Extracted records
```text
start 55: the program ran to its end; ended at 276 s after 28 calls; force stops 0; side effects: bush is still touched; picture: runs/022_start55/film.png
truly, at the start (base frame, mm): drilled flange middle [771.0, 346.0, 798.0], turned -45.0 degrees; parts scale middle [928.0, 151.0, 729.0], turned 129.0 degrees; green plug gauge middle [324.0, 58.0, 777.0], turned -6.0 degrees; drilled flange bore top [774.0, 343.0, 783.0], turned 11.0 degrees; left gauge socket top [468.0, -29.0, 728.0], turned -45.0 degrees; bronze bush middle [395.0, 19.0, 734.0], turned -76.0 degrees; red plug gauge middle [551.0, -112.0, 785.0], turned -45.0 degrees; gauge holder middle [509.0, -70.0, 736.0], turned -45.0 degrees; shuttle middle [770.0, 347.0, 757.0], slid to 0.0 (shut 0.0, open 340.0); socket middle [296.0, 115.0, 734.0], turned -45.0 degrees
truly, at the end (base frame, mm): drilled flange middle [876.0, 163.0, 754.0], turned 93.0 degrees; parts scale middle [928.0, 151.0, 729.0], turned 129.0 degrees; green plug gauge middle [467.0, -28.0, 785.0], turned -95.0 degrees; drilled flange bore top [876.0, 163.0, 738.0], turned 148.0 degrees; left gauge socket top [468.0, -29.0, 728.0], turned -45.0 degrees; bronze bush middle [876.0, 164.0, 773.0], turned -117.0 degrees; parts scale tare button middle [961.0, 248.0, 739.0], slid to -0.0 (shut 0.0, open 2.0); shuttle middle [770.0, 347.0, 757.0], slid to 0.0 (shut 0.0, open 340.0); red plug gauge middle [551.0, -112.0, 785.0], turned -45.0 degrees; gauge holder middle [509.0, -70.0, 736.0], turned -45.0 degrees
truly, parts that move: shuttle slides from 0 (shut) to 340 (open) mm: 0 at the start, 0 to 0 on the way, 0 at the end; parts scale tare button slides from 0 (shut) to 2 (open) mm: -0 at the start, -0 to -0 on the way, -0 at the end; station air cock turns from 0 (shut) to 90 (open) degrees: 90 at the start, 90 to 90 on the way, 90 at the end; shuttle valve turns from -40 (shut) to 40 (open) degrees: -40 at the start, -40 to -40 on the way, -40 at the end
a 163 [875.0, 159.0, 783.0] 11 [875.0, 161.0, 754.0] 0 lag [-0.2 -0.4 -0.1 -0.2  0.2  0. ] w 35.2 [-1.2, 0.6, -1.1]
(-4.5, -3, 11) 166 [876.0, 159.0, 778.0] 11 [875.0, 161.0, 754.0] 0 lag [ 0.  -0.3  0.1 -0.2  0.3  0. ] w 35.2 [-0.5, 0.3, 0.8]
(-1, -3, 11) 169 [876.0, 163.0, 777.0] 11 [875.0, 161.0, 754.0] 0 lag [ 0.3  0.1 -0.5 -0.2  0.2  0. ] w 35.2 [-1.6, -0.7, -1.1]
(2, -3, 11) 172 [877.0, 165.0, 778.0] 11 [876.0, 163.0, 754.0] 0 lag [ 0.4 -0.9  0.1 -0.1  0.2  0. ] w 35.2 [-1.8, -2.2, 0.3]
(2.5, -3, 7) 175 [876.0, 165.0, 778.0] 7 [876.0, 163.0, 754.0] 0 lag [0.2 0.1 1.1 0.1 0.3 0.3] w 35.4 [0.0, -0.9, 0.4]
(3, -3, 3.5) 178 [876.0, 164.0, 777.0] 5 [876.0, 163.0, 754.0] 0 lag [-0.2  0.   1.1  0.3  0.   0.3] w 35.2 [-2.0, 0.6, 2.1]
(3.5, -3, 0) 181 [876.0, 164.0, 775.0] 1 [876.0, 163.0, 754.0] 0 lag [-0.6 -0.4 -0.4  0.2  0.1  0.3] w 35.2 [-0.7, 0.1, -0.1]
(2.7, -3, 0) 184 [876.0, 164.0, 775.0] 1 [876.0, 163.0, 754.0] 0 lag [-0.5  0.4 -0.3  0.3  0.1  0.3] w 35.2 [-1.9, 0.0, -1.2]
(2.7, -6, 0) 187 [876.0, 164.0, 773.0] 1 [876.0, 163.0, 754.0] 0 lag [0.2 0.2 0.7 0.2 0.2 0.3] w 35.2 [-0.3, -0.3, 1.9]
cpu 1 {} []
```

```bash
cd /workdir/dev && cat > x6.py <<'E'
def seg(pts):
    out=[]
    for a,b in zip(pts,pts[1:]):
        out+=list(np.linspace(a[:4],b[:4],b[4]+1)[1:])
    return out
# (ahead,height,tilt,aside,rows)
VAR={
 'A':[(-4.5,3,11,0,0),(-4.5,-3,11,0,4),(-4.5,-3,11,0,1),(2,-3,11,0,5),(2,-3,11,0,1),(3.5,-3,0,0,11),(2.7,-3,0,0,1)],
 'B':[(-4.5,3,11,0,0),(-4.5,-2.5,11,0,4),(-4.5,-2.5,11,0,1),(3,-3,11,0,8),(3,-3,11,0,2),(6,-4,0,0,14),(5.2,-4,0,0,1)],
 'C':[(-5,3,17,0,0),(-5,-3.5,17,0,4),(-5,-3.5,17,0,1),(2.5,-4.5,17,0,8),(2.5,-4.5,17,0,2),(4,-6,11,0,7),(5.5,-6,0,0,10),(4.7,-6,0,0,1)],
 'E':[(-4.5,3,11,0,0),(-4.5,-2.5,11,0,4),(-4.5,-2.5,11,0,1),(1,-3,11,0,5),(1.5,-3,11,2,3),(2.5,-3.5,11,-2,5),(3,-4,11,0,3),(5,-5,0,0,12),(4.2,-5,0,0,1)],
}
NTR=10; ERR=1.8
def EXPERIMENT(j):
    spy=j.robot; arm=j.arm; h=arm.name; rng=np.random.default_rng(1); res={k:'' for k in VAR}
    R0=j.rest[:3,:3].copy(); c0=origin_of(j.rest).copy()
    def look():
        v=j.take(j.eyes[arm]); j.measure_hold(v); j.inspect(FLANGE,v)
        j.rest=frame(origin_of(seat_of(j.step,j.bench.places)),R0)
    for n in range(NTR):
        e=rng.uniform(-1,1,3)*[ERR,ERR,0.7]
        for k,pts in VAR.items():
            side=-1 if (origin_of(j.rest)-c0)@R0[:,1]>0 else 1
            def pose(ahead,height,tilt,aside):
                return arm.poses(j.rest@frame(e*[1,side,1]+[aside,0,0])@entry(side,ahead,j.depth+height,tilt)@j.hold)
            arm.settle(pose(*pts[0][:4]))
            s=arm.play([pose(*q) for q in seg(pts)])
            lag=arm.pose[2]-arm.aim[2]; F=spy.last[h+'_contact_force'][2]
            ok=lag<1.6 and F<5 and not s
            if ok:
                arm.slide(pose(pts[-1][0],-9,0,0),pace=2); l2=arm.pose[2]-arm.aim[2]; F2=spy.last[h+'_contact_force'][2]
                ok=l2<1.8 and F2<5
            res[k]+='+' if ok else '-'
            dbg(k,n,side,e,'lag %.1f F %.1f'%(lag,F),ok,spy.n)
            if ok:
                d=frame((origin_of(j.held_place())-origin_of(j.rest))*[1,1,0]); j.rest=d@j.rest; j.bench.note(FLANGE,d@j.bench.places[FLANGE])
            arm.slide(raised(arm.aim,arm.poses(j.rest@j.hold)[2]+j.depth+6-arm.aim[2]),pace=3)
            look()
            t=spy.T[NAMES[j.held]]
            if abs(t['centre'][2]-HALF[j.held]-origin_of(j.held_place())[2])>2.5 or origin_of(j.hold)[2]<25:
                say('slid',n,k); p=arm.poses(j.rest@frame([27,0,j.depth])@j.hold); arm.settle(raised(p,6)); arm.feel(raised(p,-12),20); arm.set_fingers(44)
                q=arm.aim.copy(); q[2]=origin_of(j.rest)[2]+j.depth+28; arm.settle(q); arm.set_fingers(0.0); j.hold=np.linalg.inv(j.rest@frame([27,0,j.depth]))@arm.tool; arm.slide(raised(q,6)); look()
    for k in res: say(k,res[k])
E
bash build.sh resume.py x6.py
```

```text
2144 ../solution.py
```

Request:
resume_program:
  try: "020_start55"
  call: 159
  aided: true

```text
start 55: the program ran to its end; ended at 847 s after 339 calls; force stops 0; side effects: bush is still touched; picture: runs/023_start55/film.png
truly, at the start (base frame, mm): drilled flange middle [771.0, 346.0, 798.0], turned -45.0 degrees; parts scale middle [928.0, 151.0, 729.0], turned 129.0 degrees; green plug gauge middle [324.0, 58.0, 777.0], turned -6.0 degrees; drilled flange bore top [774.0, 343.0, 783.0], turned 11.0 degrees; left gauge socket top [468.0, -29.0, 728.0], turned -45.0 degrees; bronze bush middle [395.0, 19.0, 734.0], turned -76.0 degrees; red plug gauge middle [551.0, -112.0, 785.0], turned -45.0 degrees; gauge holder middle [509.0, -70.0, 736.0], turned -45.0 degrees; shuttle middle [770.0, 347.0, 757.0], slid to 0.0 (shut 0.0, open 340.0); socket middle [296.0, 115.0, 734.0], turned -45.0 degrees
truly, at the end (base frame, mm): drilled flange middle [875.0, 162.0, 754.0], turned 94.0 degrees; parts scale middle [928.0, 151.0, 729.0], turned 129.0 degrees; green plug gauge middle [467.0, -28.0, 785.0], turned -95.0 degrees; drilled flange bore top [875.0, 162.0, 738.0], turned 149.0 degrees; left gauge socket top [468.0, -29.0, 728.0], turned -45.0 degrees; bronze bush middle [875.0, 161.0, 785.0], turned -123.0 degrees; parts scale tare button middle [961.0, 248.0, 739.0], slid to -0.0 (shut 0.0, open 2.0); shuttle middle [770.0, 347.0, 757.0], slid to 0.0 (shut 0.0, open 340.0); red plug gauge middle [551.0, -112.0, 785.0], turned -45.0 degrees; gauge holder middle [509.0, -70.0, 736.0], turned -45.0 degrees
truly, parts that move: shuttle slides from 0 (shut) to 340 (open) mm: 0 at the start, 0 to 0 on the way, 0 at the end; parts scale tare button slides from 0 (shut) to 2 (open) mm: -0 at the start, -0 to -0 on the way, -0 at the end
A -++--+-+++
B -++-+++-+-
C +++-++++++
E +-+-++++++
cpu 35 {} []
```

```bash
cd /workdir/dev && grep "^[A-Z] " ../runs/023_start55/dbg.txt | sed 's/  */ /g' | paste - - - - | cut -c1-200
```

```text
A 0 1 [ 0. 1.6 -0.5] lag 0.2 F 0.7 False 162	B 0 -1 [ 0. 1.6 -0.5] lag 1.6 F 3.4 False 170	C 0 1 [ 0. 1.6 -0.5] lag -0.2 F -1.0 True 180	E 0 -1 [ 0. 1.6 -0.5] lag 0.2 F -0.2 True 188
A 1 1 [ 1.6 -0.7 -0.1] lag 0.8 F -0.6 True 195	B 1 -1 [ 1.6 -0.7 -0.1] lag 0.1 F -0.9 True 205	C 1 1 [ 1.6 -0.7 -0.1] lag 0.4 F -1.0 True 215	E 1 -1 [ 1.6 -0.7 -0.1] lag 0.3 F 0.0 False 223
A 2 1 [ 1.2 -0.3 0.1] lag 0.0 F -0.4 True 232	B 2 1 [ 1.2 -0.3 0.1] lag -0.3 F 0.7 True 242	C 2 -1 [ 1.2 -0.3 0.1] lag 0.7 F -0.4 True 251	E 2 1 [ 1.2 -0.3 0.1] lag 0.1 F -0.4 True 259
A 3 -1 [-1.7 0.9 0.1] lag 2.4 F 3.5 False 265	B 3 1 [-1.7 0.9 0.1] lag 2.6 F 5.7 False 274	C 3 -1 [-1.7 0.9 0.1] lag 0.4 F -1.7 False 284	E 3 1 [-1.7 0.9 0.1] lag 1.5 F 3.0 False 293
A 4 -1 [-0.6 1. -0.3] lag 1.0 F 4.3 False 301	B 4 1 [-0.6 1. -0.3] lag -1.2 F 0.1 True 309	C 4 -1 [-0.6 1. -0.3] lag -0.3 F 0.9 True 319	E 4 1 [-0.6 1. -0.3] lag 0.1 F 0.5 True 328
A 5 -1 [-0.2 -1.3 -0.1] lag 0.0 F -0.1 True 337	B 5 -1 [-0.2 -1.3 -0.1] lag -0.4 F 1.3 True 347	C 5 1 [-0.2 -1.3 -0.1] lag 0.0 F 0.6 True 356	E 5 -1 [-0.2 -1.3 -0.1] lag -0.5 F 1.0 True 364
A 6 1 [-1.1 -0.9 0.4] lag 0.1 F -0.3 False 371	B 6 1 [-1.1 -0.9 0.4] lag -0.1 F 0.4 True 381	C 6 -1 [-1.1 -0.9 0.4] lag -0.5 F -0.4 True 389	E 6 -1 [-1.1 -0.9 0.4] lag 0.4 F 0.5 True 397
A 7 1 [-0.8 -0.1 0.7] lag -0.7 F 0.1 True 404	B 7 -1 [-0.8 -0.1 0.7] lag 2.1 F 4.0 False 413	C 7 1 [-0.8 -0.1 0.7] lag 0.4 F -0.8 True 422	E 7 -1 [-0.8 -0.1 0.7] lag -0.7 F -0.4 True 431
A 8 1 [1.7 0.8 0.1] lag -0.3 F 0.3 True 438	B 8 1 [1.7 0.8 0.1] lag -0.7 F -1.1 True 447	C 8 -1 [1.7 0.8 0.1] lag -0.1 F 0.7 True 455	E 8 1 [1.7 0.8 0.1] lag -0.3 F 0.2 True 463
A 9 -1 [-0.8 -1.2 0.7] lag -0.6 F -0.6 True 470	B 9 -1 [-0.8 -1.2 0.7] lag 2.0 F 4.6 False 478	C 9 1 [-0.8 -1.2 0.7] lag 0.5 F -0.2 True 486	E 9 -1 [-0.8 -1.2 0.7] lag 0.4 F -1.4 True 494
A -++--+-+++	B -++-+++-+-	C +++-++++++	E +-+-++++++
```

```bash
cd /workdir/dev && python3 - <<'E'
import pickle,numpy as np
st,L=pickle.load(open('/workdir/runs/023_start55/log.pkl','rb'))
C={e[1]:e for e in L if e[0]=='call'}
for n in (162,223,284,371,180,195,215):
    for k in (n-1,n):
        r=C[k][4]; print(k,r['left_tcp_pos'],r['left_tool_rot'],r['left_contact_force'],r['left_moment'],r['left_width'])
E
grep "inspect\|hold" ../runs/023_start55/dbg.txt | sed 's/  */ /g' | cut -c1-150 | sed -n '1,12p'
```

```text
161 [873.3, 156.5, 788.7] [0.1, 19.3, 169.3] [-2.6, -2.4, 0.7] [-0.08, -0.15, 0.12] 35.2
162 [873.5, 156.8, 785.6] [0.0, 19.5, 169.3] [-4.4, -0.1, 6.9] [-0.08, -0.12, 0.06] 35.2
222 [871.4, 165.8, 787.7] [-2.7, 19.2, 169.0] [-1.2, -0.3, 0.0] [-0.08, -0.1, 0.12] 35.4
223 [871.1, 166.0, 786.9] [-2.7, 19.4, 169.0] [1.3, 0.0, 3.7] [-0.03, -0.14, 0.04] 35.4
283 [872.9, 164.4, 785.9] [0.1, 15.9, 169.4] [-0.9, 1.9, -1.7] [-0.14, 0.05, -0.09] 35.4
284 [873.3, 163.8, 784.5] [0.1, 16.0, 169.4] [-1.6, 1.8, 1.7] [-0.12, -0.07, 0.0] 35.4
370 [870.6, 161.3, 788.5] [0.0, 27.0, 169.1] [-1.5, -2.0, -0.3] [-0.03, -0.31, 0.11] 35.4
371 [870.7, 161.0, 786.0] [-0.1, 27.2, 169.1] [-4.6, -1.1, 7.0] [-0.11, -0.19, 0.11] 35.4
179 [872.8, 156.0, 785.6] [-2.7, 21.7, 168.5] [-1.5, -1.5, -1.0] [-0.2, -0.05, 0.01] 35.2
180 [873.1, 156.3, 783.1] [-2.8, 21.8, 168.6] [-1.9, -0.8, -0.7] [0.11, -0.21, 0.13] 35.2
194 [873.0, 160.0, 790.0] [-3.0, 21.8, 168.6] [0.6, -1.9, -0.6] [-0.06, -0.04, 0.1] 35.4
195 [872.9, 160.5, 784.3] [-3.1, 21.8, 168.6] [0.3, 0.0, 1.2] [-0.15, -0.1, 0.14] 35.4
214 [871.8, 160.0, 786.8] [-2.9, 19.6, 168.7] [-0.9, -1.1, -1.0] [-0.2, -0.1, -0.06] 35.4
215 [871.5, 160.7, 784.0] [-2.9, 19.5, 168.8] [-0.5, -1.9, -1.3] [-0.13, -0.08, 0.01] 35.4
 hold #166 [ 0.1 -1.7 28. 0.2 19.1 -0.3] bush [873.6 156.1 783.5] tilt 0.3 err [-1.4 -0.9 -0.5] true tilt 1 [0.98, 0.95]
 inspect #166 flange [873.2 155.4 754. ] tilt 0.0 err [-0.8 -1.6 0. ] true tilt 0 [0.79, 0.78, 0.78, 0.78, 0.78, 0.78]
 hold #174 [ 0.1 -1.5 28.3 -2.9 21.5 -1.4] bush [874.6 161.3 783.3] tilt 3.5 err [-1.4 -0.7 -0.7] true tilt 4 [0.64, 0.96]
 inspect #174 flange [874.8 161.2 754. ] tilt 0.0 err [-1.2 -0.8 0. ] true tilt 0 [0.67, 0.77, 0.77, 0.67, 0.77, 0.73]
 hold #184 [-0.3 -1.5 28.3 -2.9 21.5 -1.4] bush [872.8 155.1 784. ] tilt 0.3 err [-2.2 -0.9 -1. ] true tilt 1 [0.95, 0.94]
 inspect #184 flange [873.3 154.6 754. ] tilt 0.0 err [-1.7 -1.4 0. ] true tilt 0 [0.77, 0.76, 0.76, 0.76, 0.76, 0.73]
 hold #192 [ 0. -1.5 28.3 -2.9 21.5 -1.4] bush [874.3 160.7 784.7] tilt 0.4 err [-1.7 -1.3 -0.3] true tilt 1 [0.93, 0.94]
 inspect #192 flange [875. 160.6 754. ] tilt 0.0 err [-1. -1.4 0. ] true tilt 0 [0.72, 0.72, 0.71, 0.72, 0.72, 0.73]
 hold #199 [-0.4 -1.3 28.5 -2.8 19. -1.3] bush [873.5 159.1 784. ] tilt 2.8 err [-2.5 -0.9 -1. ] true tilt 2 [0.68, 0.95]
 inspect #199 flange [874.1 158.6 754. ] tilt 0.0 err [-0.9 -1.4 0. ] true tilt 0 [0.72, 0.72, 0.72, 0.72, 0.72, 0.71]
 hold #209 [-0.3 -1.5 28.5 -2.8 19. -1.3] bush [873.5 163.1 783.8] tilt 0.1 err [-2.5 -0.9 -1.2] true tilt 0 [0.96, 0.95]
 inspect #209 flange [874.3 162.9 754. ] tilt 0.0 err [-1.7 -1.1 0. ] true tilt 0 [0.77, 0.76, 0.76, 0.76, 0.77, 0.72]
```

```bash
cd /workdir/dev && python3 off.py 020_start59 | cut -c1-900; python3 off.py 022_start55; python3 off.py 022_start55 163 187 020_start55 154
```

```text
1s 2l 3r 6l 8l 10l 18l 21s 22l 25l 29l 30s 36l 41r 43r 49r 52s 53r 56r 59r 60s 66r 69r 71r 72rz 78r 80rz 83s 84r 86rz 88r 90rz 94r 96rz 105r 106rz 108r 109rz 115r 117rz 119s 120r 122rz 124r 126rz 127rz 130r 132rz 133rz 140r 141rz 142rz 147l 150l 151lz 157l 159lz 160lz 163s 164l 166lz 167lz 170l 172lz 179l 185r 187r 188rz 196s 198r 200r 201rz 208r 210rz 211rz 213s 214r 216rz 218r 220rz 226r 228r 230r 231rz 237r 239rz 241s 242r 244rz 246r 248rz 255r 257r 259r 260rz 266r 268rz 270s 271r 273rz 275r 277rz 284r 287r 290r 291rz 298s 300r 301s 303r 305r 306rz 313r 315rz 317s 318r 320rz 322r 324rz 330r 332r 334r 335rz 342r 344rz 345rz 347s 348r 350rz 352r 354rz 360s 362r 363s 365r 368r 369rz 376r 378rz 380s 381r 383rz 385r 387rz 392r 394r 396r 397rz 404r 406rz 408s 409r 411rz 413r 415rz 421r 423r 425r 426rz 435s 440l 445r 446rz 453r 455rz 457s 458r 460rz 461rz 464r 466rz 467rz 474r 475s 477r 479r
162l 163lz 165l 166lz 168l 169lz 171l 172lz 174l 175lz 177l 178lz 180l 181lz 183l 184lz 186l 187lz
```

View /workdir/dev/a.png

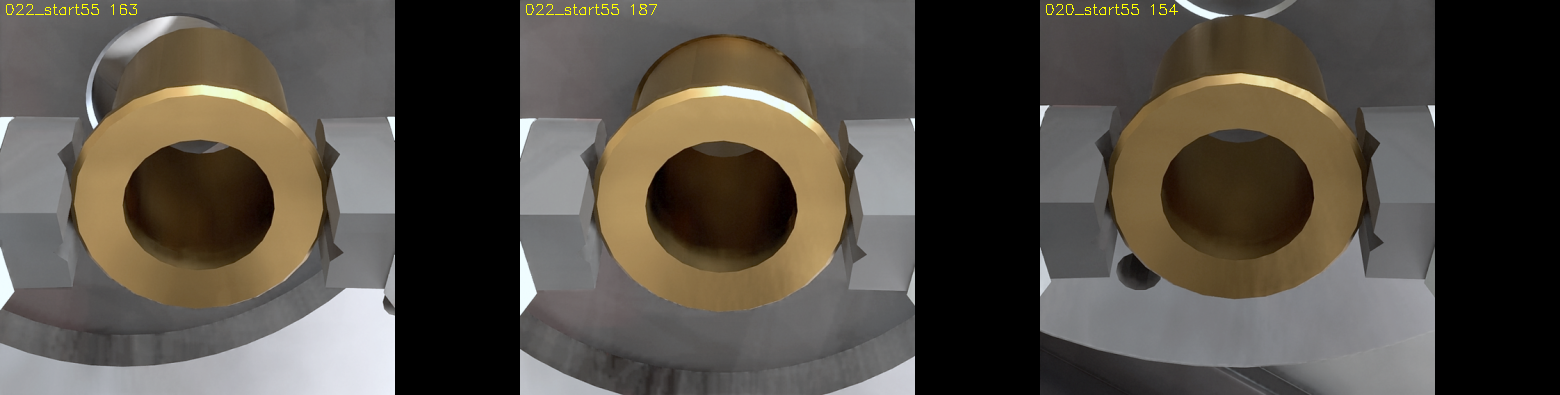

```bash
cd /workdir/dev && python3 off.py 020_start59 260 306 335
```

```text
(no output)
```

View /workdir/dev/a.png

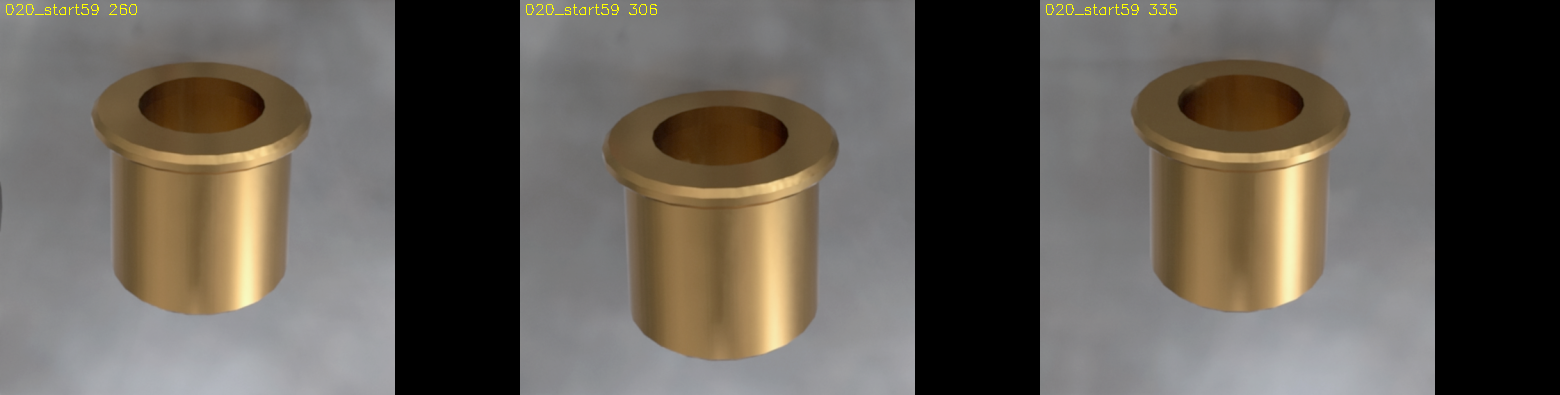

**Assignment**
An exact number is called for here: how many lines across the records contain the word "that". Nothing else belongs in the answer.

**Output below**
2